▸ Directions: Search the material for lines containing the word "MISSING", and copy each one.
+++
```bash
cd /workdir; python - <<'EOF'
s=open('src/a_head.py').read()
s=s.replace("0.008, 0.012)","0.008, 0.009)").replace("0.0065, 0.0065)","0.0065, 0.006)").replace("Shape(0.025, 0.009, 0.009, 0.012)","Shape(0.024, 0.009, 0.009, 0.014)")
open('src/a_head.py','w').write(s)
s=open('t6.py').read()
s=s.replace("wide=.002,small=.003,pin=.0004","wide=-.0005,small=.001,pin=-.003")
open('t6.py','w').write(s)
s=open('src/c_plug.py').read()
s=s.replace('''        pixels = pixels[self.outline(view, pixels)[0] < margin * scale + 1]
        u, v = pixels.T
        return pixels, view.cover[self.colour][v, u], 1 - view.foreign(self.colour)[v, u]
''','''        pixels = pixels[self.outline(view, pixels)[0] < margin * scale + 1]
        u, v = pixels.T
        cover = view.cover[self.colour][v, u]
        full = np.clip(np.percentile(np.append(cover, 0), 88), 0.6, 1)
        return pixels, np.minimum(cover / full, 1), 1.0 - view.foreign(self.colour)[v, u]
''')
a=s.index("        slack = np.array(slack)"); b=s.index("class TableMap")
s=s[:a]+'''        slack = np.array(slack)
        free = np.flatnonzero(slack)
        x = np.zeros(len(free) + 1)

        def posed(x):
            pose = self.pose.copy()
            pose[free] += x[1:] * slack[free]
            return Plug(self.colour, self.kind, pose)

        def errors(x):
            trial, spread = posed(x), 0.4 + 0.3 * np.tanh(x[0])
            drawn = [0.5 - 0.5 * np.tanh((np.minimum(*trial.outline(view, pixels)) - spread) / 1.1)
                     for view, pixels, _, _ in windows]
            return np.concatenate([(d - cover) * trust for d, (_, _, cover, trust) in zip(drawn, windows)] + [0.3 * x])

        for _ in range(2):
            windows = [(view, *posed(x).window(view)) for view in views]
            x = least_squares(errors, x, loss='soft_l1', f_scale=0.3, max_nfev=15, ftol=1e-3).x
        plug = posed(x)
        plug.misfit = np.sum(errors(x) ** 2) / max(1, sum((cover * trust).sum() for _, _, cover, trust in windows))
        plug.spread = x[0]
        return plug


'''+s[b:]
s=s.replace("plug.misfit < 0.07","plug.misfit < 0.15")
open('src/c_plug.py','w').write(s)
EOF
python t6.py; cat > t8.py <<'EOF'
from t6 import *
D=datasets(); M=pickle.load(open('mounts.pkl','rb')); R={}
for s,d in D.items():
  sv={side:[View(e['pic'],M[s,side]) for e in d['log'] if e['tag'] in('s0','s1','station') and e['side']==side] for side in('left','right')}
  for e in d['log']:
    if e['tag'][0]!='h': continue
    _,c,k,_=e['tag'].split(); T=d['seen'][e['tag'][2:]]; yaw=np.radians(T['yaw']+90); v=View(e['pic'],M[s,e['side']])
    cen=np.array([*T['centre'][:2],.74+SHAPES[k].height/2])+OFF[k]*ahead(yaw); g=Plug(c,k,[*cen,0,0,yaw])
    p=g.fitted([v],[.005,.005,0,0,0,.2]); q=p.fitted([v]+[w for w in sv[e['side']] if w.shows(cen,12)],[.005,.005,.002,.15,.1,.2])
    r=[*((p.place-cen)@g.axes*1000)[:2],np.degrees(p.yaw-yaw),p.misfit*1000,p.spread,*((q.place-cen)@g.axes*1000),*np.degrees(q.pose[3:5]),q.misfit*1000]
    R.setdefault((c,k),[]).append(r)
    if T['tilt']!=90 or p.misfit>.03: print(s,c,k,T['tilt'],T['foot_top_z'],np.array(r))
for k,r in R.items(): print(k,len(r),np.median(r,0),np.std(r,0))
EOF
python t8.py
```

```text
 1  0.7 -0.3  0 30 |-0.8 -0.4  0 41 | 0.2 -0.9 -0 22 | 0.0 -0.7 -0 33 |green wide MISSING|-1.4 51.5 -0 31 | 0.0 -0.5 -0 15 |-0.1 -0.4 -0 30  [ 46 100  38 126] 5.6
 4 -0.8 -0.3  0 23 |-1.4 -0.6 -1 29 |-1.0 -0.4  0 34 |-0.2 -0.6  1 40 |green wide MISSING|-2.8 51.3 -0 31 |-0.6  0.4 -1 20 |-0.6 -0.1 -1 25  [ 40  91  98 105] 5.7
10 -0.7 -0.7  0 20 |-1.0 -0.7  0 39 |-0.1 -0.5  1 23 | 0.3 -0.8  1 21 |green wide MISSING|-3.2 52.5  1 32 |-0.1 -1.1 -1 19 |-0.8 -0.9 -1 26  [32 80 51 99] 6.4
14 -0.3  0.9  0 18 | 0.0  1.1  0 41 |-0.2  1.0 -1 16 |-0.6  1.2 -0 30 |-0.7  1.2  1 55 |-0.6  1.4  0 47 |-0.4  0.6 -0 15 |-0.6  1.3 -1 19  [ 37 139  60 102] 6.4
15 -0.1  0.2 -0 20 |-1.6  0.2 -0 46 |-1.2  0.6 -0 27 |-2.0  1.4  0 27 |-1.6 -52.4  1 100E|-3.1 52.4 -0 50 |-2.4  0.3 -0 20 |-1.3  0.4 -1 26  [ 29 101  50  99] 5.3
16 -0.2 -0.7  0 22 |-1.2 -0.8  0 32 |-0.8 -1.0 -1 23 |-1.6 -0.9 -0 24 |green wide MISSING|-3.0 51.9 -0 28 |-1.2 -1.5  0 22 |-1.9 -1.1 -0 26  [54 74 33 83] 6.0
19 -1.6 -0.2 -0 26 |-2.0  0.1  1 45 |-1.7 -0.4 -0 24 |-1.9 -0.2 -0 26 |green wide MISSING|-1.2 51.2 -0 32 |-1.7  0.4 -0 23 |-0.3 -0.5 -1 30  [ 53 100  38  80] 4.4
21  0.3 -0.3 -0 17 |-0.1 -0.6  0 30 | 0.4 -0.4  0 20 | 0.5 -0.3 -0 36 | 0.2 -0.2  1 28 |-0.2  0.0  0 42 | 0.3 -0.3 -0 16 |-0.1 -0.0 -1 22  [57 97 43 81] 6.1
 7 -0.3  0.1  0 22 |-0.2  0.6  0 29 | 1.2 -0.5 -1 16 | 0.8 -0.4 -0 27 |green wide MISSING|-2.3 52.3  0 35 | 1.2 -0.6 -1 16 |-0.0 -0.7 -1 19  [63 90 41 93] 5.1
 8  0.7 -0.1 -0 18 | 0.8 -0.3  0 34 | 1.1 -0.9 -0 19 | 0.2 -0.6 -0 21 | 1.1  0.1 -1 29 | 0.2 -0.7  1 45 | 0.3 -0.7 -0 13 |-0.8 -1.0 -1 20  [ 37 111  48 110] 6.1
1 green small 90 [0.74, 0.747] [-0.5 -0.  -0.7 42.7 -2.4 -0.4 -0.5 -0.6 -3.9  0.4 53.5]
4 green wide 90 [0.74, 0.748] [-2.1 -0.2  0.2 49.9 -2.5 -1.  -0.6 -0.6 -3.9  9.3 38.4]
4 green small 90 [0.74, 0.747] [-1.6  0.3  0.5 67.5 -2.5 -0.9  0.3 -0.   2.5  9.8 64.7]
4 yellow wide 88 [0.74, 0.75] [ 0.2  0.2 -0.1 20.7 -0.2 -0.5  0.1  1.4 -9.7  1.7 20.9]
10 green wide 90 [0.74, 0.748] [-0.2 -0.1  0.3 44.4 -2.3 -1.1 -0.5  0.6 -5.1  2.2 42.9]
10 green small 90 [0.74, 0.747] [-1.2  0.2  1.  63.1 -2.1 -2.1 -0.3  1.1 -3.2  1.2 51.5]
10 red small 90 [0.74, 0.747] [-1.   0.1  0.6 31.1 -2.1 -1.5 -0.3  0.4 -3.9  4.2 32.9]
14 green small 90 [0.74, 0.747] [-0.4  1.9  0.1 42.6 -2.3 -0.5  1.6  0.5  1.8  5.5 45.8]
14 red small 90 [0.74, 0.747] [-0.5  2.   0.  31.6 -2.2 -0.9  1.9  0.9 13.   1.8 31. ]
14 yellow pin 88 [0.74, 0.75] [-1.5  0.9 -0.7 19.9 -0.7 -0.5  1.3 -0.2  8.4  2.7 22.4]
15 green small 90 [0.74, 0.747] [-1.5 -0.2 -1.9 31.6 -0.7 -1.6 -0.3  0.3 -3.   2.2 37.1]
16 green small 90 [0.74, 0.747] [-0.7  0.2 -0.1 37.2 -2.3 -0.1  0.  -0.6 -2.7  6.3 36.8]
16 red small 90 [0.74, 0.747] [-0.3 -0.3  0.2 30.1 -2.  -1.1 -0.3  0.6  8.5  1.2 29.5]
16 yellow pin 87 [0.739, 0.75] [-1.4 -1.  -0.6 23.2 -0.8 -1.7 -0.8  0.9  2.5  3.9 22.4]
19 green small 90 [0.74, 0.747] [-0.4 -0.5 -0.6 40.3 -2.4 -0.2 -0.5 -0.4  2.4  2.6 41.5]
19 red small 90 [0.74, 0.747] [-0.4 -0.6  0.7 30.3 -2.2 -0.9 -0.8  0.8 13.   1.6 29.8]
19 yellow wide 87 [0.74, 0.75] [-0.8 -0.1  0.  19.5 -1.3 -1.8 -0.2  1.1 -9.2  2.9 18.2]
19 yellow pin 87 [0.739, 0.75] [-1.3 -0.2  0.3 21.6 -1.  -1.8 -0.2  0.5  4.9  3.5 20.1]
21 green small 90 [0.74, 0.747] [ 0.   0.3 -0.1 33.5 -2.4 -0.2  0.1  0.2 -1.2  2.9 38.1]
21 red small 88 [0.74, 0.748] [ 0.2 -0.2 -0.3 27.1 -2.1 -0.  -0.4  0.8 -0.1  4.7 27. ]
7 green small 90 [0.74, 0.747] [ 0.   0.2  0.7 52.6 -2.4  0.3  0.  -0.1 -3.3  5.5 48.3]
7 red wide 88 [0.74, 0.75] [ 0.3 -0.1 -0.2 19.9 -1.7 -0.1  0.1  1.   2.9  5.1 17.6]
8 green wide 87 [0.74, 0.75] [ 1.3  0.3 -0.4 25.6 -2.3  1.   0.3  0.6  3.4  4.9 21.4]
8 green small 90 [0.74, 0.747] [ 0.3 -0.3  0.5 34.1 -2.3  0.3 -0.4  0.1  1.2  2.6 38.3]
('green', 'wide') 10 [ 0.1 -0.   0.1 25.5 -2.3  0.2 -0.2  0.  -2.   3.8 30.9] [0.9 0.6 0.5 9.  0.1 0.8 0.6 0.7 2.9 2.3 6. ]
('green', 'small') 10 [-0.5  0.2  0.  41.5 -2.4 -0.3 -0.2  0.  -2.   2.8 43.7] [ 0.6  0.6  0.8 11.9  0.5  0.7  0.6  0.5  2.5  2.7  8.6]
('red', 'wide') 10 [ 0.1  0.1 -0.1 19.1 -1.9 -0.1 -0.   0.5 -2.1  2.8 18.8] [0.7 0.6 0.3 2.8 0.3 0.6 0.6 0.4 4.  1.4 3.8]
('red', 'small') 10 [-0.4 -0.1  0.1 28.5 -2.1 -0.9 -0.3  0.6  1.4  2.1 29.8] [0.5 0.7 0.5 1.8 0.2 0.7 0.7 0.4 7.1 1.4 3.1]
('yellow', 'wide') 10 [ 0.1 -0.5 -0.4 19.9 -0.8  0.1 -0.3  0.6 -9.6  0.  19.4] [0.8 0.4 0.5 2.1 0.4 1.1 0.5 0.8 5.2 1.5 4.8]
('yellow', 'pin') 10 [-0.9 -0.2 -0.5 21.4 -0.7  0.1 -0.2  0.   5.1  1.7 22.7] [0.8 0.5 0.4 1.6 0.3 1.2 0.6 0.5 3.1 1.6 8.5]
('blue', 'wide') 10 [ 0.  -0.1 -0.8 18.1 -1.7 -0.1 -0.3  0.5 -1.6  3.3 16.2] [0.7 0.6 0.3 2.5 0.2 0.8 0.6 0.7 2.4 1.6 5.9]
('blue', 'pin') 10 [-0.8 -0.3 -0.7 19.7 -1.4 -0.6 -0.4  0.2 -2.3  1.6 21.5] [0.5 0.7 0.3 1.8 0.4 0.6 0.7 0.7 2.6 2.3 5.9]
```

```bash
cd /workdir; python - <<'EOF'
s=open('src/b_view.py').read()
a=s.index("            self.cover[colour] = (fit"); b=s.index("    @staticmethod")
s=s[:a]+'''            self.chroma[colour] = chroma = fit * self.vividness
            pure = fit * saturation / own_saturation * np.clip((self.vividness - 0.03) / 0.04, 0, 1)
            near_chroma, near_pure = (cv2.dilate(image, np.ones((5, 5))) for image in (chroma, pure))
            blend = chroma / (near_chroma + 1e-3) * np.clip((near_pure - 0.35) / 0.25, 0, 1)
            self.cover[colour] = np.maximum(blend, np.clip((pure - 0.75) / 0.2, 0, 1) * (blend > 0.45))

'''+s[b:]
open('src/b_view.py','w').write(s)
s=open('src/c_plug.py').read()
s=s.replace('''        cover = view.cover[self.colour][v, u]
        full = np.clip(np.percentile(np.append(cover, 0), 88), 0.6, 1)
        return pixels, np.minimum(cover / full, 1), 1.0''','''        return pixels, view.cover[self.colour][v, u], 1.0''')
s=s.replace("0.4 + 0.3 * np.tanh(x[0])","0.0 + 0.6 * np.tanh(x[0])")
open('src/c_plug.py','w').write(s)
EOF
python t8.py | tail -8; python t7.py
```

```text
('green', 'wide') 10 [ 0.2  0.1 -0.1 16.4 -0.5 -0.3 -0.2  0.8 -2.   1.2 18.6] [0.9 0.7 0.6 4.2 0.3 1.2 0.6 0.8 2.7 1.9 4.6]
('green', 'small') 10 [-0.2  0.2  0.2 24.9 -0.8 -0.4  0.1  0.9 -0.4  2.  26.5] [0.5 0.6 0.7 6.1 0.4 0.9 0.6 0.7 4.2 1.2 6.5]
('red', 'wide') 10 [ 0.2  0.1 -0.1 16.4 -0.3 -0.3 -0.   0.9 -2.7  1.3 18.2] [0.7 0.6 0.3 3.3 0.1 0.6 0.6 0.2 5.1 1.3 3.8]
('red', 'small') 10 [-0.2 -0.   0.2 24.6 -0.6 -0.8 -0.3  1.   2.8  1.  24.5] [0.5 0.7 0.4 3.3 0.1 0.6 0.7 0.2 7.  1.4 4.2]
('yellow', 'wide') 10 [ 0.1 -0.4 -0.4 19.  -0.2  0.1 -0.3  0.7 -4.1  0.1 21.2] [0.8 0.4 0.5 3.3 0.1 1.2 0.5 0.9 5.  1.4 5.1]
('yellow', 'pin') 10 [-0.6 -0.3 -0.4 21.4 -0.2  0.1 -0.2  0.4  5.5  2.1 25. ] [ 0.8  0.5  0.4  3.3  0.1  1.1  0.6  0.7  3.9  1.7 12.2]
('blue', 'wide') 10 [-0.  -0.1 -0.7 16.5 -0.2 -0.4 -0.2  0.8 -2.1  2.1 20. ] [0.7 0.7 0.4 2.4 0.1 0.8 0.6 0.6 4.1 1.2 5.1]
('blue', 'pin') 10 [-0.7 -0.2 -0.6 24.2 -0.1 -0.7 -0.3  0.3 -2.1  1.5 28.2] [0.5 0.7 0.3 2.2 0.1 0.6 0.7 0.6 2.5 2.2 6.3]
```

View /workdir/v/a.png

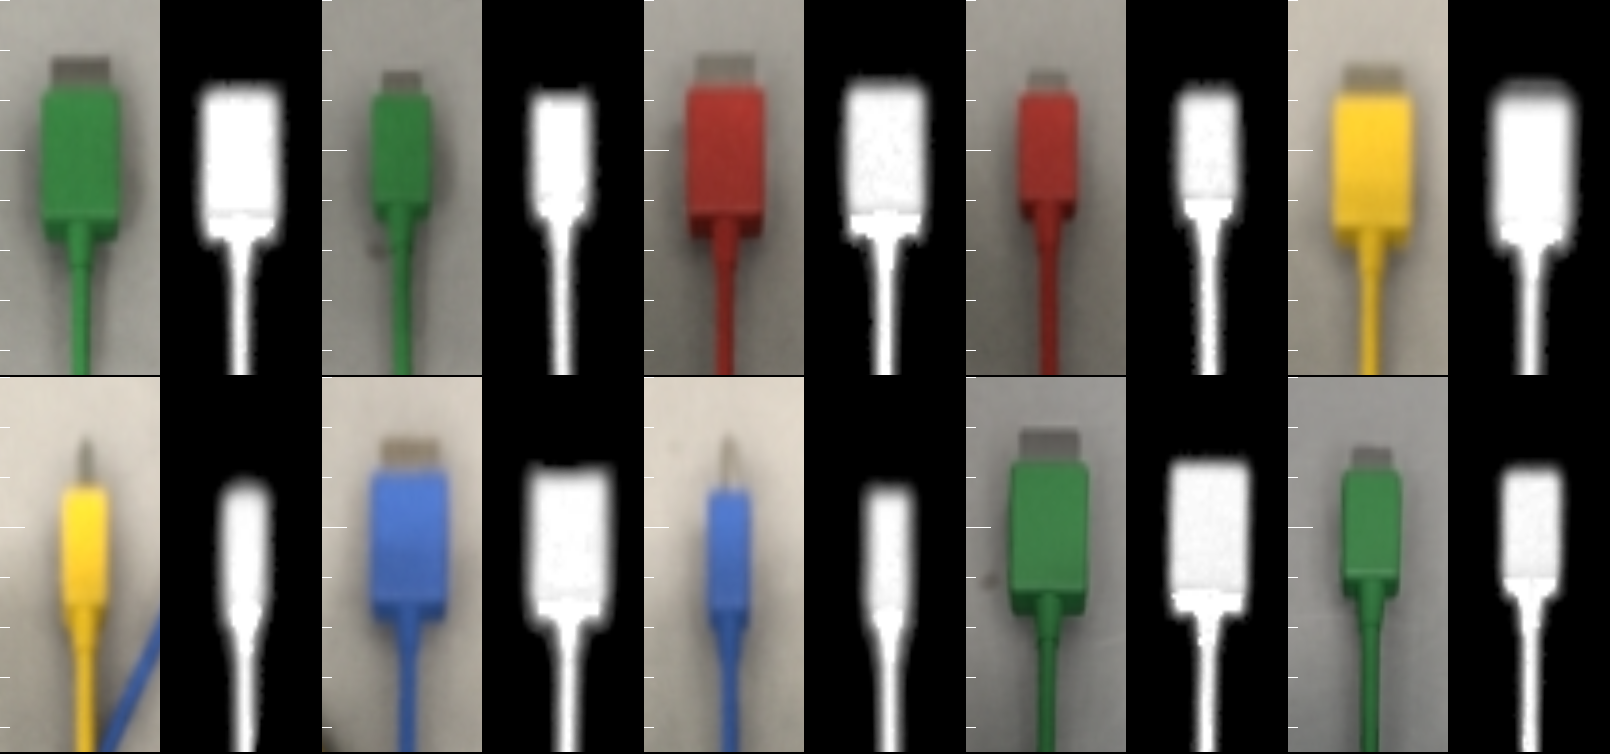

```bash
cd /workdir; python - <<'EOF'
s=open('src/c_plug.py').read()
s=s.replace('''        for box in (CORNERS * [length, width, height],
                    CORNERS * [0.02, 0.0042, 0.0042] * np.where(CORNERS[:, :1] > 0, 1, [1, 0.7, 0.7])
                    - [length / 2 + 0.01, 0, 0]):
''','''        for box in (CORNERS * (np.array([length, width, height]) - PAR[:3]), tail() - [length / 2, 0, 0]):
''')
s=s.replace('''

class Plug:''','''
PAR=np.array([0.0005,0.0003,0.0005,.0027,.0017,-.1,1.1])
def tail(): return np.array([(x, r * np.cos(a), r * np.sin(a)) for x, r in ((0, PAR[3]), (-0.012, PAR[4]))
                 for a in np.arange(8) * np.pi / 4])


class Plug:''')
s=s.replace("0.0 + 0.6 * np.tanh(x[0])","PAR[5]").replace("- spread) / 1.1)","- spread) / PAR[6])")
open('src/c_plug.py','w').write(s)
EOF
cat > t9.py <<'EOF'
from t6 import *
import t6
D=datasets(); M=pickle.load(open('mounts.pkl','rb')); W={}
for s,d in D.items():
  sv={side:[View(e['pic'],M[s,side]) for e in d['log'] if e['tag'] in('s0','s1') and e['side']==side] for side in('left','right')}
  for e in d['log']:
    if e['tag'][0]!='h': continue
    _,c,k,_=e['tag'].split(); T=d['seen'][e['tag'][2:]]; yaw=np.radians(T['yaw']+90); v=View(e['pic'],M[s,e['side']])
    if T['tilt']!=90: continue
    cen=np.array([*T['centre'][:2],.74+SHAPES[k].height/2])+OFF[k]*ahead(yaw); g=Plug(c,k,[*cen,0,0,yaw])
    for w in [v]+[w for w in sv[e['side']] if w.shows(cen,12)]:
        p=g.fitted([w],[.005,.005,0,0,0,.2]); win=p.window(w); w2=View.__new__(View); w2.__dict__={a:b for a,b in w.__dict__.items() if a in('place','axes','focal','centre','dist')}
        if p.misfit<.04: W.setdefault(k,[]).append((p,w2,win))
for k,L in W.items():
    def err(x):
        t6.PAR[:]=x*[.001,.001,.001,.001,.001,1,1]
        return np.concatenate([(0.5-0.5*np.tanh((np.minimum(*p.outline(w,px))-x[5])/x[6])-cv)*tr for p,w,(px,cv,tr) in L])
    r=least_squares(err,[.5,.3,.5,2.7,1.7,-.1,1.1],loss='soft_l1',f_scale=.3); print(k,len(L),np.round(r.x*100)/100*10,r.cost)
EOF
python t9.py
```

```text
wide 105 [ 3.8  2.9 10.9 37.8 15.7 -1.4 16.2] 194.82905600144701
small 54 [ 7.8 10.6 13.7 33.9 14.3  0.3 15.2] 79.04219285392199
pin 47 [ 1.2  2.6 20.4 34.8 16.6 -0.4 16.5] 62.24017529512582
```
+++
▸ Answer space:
 1  0.7 -0.3  0 30 |-0.8 -0.4  0 41 | 0.2 -0.9 -0 22 | 0.0 -0.7 -0 33 |green wide MISSING|-1.4 51.5 -0 31 | 0.0 -0.5 -0 15 |-0.1 -0.4 -0 30  [ 46 100  38 126] 5.6
 4 -0.8 -0.3  0 23 |-1.4 -0.6 -1 29 |-1.0 -0.4  0 34 |-0.2 -0.6  1 40 |green wide MISSING|-2.8 51.3 -0 31 |-0.6  0.4 -1 20 |-0.6 -0.1 -1 25  [ 40  91  98 105] 5.7
10 -0.7 -0.7  0 20 |-1.0 -0.7  0 39 |-0.1 -0.5  1 23 | 0.3 -0.8  1 21 |green wide MISSING|-3.2 52.5  1 32 |-0.1 -1.1 -1 19 |-0.8 -0.9 -1 26  [32 80 51 99] 6.4
16 -0.2 -0.7  0 22 |-1.2 -0.8  0 32 |-0.8 -1.0 -1 23 |-1.6 -0.9 -0 24 |green wide MISSING|-3.0 51.9 -0 28 |-1.2 -1.5  0 22 |-1.9 -1.1 -0 26  [54 74 33 83] 6.0
19 -1.6 -0.2 -0 26 |-2.0  0.1  1 45 |-1.7 -0.4 -0 24 |-1.9 -0.2 -0 26 |green wide MISSING|-1.2 51.2 -0 32 |-1.7  0.4 -0 23 |-0.3 -0.5 -1 30  [ 53 100  38  80] 4.4
 7 -0.3  0.1  0 22 |-0.2  0.6  0 29 | 1.2 -0.5 -1 16 | 0.8 -0.4 -0 27 |green wide MISSING|-2.3 52.3  0 35 | 1.2 -0.6 -1 16 |-0.0 -0.7 -1 19  [63 90 41 93] 5.1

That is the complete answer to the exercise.